Manipal-TGP: The revised offer made last Sunday valued FHL at Rs 8,358 crore, or Rs 160 per share. The consortium will be investing around Rs 3,300 crore in the deal for FHL, of which Rs 2,100 crore will be invested in the company and Rs 1,200 crore will be used to buy the 30.93 per cent stake held by private equity firms in SRL Diagnostics. Also, as per the terms of the latest offer, Manipal Hospitals will merge with FHL, as against the earlier proposal to demerge Fortis' hospitals business and merge it with Manipal Hospitals.IHH Healthcare Berhad: The same day, the Malaysian hospital chain also upped its offer for FHL by 9 per cent. The "Enhanced Revised Proposal" offered an immediate equity infusion of Rs 650 crore at a valuation of Rs 175 a share, up from its previous offer at Rs 160 per share, along with a subsequent equity infusion of Rs 3,350 crore subject to satisfactory completion of the due diligence process. Yesterday, IHH submitted a clarification to the FHL board saying that the due diligence exercise shall only result in a 'go' or 'no-go' outcome, as the case may be, where the subsequent equity infusion is concerned. "The due diligence is not intended to be a price adjustment mechanism for the subsequent equity infusion," it added.

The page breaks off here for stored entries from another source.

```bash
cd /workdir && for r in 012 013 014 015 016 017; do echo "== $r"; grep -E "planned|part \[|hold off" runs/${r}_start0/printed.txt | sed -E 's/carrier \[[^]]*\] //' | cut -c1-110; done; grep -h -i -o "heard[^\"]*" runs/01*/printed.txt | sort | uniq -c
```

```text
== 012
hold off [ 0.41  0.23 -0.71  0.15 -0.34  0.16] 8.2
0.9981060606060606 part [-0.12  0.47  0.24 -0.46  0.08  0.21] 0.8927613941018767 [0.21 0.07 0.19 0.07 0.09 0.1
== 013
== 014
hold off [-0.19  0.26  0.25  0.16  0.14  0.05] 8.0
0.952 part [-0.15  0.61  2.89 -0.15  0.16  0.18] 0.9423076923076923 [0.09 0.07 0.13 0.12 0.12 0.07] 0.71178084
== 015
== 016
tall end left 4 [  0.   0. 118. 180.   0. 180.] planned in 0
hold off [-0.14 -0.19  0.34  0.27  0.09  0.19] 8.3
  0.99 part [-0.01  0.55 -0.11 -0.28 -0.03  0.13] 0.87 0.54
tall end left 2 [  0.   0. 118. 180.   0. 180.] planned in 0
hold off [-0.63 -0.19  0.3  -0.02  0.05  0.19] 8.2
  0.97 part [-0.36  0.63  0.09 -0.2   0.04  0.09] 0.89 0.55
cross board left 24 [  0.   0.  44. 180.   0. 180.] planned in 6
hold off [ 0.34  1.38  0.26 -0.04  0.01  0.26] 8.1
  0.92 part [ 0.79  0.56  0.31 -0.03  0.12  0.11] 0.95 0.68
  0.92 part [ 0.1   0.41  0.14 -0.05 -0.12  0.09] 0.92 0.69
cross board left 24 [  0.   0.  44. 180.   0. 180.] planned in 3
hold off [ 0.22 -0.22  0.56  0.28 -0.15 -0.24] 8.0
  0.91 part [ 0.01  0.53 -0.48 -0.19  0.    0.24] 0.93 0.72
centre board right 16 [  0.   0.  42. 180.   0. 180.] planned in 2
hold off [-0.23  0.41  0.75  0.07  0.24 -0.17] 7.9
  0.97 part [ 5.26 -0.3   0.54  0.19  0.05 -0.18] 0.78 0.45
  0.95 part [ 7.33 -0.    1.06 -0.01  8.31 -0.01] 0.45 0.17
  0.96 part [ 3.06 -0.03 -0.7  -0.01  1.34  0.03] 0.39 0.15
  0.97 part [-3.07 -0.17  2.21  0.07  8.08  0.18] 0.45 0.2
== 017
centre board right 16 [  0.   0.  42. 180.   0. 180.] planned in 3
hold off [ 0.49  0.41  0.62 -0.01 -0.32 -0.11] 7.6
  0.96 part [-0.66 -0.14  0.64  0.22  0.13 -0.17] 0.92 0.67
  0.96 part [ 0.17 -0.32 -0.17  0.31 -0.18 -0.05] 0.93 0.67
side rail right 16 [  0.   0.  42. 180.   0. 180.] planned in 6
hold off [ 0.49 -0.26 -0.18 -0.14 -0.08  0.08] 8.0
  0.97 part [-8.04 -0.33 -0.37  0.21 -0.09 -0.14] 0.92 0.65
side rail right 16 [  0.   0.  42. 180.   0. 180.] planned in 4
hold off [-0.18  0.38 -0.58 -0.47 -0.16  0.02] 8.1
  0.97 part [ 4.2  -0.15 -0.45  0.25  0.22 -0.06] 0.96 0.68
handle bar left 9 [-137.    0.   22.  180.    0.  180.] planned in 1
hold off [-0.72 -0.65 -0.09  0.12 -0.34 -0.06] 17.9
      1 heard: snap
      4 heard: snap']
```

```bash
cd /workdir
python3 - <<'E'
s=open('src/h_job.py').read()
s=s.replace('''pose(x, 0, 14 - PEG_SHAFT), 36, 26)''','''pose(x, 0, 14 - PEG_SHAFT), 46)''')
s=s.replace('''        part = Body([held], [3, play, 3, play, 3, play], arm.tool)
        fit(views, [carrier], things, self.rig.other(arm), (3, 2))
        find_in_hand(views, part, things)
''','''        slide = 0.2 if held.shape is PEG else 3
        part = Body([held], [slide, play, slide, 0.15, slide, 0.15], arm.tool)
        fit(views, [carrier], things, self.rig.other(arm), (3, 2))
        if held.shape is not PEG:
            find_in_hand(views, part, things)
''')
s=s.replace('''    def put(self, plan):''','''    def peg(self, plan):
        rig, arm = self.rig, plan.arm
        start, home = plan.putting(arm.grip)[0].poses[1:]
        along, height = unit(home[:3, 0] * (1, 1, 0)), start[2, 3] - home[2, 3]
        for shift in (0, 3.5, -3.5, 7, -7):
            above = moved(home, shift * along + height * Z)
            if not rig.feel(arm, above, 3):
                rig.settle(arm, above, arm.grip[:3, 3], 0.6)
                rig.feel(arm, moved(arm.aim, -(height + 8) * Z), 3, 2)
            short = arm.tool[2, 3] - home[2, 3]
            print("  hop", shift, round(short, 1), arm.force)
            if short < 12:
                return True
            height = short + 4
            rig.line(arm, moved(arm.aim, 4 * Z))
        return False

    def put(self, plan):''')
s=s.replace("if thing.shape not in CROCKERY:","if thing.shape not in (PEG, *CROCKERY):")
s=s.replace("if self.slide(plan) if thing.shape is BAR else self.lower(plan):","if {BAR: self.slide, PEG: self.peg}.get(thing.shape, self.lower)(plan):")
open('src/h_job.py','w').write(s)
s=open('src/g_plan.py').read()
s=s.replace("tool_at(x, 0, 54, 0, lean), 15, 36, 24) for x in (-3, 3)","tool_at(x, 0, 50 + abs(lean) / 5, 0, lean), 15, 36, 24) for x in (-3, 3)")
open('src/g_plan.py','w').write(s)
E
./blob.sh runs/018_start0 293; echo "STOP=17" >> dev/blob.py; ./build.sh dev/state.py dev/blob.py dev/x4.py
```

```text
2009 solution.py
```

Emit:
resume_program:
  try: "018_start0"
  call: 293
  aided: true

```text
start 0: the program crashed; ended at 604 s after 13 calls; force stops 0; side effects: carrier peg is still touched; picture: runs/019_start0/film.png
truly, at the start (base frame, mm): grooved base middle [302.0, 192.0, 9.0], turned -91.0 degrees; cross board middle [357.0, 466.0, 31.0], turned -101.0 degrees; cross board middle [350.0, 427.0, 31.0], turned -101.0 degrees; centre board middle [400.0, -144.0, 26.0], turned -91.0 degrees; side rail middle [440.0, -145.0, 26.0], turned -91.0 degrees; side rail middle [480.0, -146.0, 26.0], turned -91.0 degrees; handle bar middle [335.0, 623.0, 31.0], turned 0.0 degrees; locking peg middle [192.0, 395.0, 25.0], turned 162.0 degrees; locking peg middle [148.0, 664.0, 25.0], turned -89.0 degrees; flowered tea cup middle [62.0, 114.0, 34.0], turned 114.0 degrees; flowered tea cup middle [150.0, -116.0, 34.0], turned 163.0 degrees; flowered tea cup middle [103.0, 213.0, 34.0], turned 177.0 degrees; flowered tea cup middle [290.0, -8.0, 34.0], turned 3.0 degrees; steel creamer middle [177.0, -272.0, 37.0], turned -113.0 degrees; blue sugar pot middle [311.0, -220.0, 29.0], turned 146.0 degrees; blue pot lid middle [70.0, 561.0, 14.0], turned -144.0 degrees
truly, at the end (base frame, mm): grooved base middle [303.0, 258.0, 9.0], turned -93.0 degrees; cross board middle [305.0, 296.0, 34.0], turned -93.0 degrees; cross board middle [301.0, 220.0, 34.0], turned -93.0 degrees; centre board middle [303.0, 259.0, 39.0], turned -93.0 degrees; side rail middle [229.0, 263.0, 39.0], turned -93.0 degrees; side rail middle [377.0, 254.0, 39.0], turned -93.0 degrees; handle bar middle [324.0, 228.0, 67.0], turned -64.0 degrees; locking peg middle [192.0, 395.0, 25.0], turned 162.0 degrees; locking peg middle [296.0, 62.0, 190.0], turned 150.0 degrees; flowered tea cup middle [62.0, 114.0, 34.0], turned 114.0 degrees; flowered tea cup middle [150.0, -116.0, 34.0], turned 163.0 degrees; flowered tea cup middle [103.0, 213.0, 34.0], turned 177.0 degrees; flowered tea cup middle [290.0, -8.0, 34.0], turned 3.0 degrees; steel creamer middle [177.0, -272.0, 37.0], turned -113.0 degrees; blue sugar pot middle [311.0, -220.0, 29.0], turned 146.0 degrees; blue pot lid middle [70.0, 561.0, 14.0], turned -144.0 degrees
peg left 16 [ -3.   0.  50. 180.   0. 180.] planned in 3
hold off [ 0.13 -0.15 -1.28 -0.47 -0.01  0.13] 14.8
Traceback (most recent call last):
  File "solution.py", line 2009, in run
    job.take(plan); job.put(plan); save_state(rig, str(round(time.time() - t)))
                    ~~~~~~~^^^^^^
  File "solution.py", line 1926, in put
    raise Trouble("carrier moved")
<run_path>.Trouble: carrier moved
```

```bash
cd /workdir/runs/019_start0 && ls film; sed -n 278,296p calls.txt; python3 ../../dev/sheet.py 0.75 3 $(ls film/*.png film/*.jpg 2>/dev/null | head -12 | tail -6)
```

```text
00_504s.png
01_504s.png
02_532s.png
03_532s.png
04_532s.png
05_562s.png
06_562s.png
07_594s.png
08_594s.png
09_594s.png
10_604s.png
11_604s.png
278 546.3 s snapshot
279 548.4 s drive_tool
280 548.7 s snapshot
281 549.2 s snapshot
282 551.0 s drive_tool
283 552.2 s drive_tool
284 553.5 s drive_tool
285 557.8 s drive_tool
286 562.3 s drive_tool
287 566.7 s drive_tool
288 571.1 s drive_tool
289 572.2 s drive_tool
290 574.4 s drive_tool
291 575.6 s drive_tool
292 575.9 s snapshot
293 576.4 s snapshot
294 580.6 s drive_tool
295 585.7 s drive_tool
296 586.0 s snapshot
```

KKR-backed Radiant Life Care: This offer letter proposed a binding offer to purchase the Fortis hospital in Mulund, Mumbai, "without due diligence and as a going concern at an enterprise valuation of Rs 1,200 crore as the first step". The second part of the offer - non-binding at this stage and subject to due diligence - proposed spinning off SRL Diagnostics "for the time being so that FHL can run an independent competitive sale process". Radiant further proposed a demerger of the hospitals business from FHL into a new company followed by an all-cash open offer to shareholders of the new entity at a price of Rs 126 per share. The offer is subject to Radiant being able to acquire 26 per cent or more shares of the new company. "In order to fund RHT stake acquisition, we propose a rights issue offer by NewCo [new entity]. The entire rights offer amount would be back-stopped by Radiant," the offer letter added.